To get the core info you need about the candidates you interview, here’s a simple but incredibly effective interview technique I learned from John Younger, the CEO of Accolo, a cloud recruiting solutions provider. (If you think you’ve conducted a lot of interviews, think again: Younger has interviewed thousands of people.)
Here’s how it works. Just start from the beginning of the candidate’s work history and work your way through each subsequent job. Move quickly, and don’t ask for detail. And don’t ask follow-up questions, at least not yet.
Go through each job and ask the same three questions:
1. How did you find out about the job?
2. What did you like about the job before you started?
3. Why did you leave?
“What’s amazing,” Younger says, “is that after a few minutes, you will always have learned something about the candidate–whether positive or negative–that you would never have learned otherwise.”
How did you find out about the job?
Job boards, general postings, online listings, job fairs–most people find their first few jobs that way, so that’s certainly not a red flag.
But a candidate who continues to find each successive job from general postings probably hasn’t figured out what he or she wants to do–and where he or she would like to do it.
He or she is just looking for a job; often, any job.

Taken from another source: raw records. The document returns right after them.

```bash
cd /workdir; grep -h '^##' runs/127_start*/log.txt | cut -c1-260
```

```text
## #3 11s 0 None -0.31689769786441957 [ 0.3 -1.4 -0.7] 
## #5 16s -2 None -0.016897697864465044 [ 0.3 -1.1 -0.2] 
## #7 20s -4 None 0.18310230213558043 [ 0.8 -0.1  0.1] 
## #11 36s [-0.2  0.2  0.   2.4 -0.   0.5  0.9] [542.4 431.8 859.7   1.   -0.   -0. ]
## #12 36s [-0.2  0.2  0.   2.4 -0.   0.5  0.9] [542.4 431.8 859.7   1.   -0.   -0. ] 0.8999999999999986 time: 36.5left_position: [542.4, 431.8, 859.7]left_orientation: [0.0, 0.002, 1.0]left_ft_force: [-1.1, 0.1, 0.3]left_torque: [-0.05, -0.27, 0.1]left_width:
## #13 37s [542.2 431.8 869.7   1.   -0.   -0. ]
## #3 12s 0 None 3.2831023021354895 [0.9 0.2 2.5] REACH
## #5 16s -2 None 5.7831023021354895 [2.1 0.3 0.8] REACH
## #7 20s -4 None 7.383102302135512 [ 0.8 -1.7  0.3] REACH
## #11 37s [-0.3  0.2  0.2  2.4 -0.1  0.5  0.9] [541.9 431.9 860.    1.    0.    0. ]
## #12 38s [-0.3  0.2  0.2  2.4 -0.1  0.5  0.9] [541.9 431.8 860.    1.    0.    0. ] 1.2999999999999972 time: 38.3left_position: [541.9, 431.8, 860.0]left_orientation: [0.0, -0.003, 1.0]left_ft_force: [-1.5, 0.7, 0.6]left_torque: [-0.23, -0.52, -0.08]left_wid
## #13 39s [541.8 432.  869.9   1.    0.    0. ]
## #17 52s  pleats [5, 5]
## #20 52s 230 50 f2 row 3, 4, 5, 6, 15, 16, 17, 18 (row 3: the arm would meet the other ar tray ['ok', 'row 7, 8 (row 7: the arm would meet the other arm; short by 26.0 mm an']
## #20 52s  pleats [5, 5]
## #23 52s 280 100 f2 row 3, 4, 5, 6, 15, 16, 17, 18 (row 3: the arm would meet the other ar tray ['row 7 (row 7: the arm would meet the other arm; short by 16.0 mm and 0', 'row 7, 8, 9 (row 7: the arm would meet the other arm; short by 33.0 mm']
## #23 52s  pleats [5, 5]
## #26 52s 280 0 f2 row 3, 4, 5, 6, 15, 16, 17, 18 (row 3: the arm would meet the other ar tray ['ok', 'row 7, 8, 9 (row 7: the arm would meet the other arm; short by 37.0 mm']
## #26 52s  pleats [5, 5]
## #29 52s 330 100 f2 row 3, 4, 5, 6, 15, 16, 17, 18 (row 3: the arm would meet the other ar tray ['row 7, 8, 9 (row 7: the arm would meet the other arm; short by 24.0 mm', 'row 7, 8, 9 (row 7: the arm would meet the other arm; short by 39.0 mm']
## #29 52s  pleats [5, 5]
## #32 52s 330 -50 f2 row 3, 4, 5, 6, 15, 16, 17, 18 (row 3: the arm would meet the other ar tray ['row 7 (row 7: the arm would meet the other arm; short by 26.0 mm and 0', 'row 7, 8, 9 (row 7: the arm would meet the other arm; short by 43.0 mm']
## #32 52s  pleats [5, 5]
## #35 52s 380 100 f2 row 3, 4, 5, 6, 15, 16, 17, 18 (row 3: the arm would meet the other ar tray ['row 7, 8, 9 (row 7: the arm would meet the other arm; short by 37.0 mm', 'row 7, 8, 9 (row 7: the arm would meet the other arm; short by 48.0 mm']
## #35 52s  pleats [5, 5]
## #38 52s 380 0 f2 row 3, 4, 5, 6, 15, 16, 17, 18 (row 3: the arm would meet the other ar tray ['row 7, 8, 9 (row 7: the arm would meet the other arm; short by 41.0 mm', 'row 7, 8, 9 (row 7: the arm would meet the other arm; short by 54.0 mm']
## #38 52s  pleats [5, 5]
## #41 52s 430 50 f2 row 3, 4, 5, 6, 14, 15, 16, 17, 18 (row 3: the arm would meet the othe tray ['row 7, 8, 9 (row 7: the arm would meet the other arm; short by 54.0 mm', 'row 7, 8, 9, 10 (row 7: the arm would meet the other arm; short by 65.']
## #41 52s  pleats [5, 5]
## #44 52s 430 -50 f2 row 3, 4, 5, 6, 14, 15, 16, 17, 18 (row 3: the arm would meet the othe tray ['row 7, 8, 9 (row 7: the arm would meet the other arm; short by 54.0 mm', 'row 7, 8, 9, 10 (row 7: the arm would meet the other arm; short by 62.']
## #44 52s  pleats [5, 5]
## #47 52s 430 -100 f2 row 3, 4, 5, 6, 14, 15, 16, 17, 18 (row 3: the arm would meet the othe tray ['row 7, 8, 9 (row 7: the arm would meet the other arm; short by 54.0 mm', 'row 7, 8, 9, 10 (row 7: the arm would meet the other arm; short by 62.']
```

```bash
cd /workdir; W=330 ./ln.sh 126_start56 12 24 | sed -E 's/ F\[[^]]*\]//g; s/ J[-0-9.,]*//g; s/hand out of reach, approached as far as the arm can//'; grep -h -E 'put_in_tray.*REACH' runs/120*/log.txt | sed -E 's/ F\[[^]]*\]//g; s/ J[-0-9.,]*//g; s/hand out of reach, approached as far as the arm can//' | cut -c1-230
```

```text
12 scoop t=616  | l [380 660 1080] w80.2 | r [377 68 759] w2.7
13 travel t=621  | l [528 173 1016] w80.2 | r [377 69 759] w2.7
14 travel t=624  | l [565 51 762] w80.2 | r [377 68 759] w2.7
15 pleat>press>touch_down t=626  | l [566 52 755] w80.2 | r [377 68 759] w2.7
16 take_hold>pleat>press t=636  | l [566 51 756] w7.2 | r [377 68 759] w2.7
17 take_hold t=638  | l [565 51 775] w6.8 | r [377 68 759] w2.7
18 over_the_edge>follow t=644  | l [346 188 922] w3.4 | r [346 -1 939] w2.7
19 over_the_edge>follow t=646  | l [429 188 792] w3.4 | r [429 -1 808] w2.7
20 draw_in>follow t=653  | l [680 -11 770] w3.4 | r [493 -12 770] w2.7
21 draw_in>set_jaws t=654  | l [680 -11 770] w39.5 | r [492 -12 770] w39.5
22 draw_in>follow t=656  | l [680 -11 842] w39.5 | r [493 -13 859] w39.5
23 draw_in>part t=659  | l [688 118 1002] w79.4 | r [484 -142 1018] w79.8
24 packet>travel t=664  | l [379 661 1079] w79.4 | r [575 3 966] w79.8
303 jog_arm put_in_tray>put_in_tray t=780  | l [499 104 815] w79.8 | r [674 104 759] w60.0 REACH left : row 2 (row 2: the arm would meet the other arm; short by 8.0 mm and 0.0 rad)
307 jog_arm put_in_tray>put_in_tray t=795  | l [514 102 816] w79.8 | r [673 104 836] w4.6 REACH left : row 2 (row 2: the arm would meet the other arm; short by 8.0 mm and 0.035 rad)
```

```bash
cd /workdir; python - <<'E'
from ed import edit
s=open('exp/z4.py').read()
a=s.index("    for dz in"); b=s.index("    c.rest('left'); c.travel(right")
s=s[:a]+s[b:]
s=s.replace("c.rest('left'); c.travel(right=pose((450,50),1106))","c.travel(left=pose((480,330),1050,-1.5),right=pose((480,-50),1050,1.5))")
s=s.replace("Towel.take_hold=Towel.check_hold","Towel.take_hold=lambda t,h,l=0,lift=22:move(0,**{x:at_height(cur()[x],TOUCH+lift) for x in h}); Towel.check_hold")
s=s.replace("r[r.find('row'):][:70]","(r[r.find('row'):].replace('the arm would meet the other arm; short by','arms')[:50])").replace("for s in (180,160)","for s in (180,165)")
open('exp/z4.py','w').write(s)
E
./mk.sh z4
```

And that probably means he or she isn’t particularly eager to work for you. He or she just wants a job. Yours will do–until something else comes along.
“Plus, by the time you get to Job Three, Four, or Five in your career, and you haven’t been pulled into a job by someone you previously worked for, that’s a red flag,” Younger says. “That shows you didn’t build relationships, develop trust, and show a level of competence that made someone go out of their way to bring you into their organization.”
On the flip side, being pulled in is like a great reference–without the letter.
What did you like about the job before you started?
In time, interviewees should describe the reason they took a particular job for more specific reasons than “great opportunity,” “chance to learn about the industry,” or “next step in my career.”
Great employees don’t work hard because of lofty titles or huge salaries. They work hard because they appreciate their work environment and enjoy what they do. (Titles and salary are just icing on the fulfillment cake.)
That means they know the kind of environment they will thrive in, and they know the type of work that motivates and challenges them–and not only can they describe it, they actively seek it.
Why did you leave?
Sometimes people leave for a better opportunity. Sometimes they leave for more money.
Often, though, they leave because an employer is too demanding. Or the employee doesn’t get along with his or her boss. Or the employee doesn’t get along with co-workers.
When that is the case, don’t be judgmental. Resist the temptation to ask for detail. Hang on to follow-ups. Stick to the rhythm of the three questions. That makes it natural for candidates to be more open and candid.
In the process, many candidates will describe issues with management or disagreements with other employees or with taking responsibility–issues they otherwise would not have shared.
Then follow up on patterns that concern you.
“It’s a quick way to get to get to the heart of a candidate’s sense of teamwork and responsibility,” Younger says. “Some people never take ownership and always see problems as someone else’s problem. And some candidates have consistently had problems with their bosses–which means they’ll also have issues with you.”
And a bonus question:
How many people have you hired, and where did you find them?
Say you’re interviewing candidates for a leadership position. Want to know how their direct reports feel about them?
Don’t look only for candidates who were brought into an organization by someone else; look for candidates who brought employees into their organization.